Oh well, have a good day.

[-] laughterlaughter@lemmy.world 2 points 4 months ago* (last edited 4 months ago)

Not the point. This is a completely different argument.

Let's make it simpler for you:

What do you think of Mozilla activating a feature that phones home without telling you first?

^ Answer that question, and that question only.

Any "but... but..." is not the point, which is what you've been doing so far.

It's not about doing the right thing or not. I completely understand that. It's about consent.

Consent.

Consent.

If they don't ask for consent now, they won't ask for consent later for something you, yes, you won't like.

[-] sabreW4K3@lazysoci.al 3 points 4 months ago

What do you think of Mozilla activating a feature that phones home without telling you first?

Like telemetry? I begrudgingly accept it, because I trust them as my browser vendor. They're what I consciously and explicitly chose.

[-] laughterlaughter@lemmy.world 2 points 4 months ago* (last edited 4 months ago)

Nope, telemetry doesn't count. Do you know why? Because the browser informed you that they were collecting telemetry with a small bottom message, giving you the option to turn it off if you wanted.

In other words, they asked you for your consent.

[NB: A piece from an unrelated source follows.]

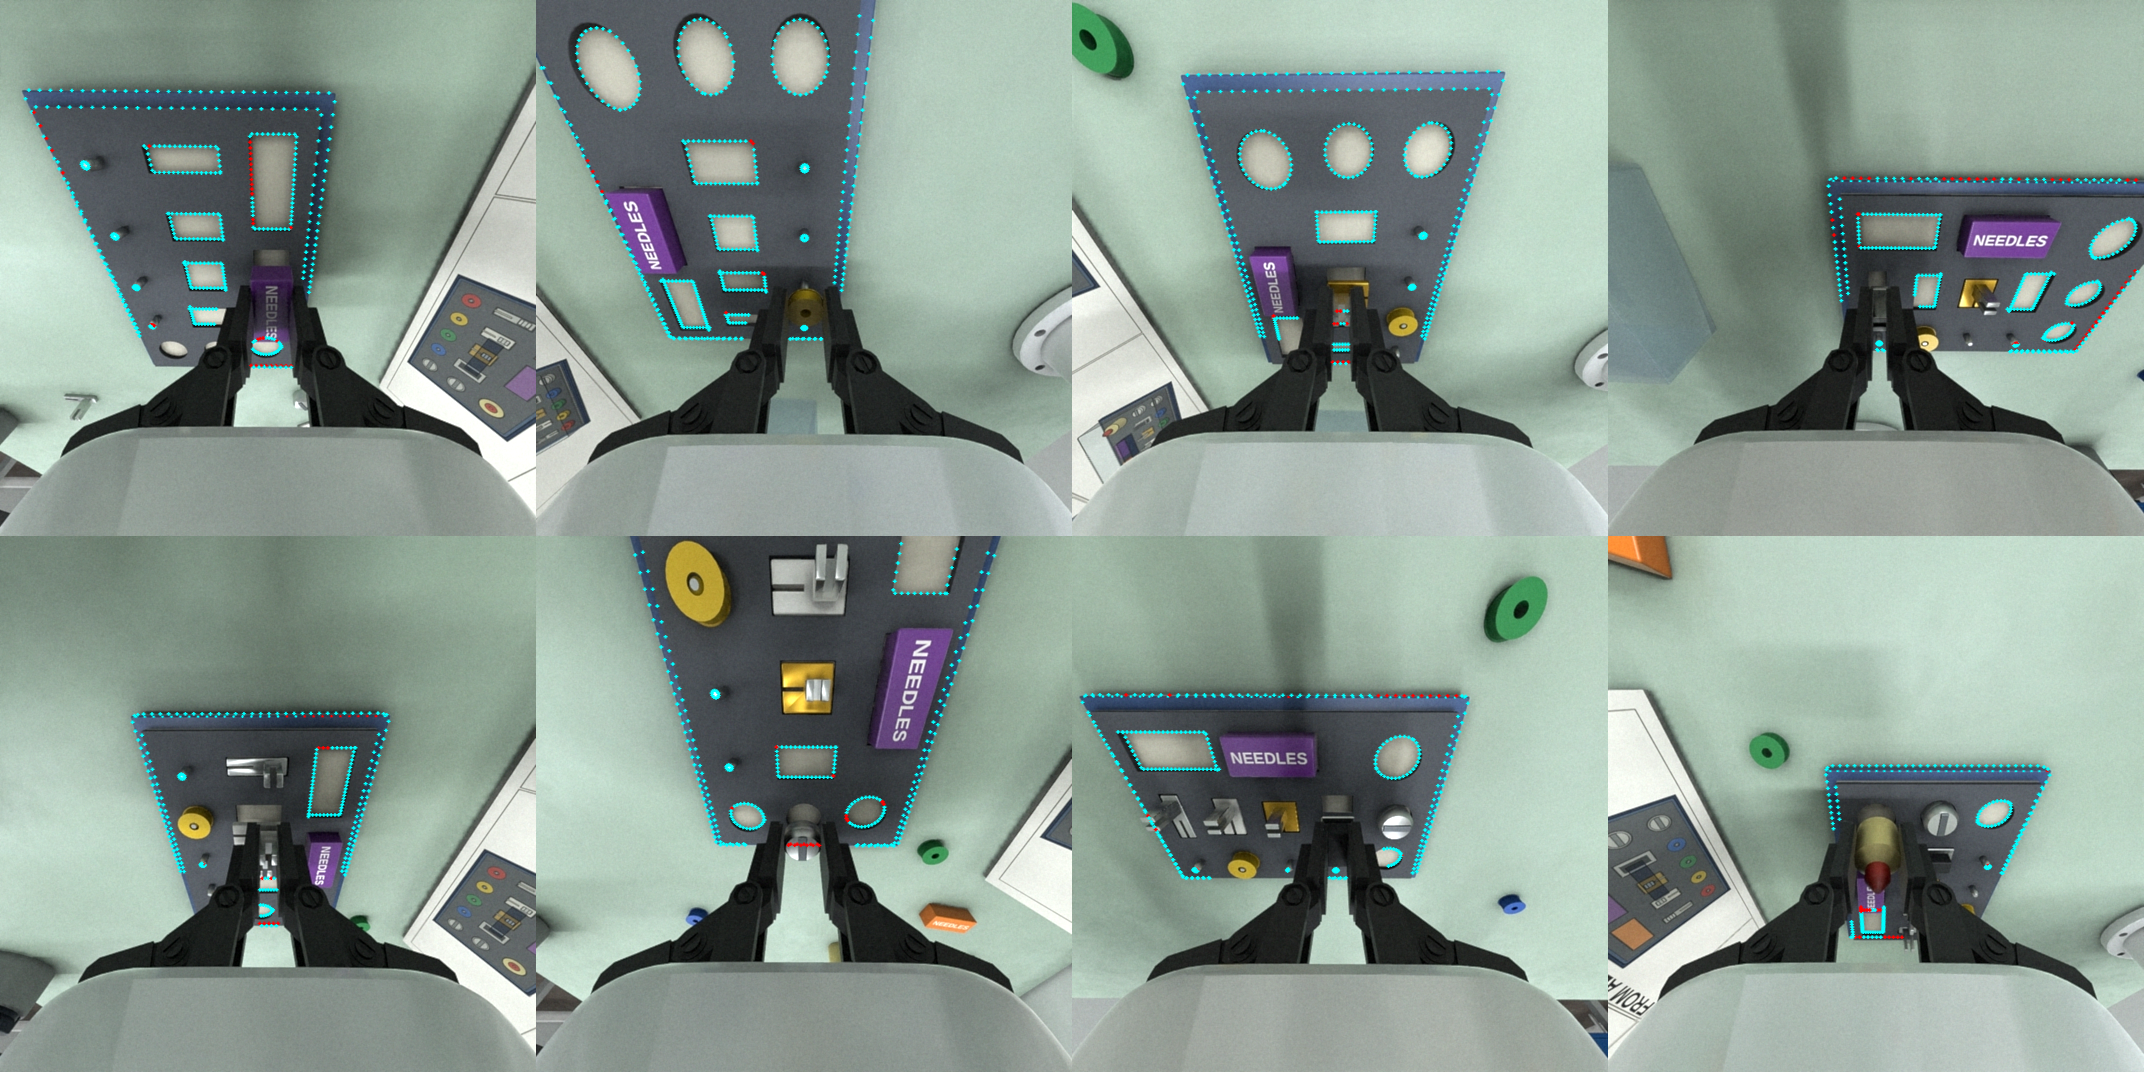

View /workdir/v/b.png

Now, please answer the question.

What do you think of Mozilla activating a feature that phones home without telling you first?

[-] sabreW4K3@lazysoci.al 2 points 4 months ago

Bruv, I'm not gonna lie to you. My mental capacity for this argument expired with my sleep. It's a new day, I moved on.

[-] laughterlaughter@lemmy.world 2 points 4 months ago

Fair enough. Good discussion. Have a nice day.

[-] sabreW4K3@lazysoci.al 2 points 4 months ago

I actually really enjoyed it to be honest. I'm definitely gonna be keeping an eye out for your posts in the future. Even if I disagree with you, it's good to see high quality reasoned discussion.